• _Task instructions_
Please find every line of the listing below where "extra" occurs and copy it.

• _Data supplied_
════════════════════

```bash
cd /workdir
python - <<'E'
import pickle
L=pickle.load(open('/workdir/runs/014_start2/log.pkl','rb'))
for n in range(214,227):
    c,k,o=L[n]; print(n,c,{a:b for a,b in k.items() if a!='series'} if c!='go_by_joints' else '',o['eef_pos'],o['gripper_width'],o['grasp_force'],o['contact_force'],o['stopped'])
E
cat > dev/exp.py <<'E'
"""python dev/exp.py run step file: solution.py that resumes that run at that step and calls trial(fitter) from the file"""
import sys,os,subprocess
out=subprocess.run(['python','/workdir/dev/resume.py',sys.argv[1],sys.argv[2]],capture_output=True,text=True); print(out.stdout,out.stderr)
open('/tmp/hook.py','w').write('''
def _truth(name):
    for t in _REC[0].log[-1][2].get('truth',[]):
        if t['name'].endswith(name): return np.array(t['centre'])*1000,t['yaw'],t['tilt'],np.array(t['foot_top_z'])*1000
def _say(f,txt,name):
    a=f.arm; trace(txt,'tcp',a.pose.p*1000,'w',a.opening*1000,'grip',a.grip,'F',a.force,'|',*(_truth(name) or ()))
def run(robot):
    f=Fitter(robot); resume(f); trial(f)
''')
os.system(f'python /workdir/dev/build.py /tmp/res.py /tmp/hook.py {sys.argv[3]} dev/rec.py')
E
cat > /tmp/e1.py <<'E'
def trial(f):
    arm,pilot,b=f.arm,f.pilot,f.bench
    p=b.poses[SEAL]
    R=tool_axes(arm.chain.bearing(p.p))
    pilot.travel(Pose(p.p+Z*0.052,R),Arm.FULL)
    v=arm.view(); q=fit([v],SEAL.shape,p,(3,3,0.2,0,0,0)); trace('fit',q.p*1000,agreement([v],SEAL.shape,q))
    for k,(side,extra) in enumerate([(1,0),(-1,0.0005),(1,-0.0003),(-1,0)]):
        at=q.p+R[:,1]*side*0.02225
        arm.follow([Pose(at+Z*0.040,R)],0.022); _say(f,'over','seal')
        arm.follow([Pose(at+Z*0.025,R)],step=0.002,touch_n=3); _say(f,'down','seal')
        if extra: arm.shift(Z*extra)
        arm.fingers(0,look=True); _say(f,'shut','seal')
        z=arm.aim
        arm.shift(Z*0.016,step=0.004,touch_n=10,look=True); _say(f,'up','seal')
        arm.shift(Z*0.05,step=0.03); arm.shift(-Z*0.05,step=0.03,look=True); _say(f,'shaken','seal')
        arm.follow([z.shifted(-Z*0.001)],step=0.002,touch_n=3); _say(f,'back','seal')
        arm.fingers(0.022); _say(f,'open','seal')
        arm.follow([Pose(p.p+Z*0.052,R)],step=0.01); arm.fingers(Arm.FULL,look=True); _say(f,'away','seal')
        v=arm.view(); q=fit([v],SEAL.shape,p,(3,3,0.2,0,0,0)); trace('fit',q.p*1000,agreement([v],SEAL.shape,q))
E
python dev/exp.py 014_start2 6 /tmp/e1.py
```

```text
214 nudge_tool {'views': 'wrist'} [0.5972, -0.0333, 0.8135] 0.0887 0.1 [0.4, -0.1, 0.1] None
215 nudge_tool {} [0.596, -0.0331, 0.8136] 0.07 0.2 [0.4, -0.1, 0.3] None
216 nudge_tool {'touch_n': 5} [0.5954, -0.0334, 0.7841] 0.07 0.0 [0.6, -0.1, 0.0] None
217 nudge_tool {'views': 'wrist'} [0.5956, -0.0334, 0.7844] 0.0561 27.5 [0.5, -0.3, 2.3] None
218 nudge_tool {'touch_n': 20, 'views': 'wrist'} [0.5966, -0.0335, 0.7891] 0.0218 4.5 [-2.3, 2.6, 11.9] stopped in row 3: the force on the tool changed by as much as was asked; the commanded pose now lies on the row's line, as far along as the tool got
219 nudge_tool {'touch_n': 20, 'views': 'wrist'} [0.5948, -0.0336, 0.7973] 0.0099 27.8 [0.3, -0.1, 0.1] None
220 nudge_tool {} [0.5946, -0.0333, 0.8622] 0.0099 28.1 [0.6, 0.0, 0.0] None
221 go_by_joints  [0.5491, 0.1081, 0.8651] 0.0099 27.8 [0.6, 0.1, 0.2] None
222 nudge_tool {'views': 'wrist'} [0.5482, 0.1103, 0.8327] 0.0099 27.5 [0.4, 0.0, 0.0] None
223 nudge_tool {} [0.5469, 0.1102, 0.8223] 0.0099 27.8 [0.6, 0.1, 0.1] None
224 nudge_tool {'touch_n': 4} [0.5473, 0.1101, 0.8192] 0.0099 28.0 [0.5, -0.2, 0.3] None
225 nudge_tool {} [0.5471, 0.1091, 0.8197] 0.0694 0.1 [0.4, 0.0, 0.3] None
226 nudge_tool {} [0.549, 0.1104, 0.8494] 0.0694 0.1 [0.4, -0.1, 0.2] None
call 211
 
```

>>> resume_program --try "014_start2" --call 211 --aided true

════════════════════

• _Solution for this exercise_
    for k,(side,extra) in enumerate([(1,0),(-1,0.0005),(1,-0.0003),(-1,0)]):
        if extra: arm.shift(Z*extra)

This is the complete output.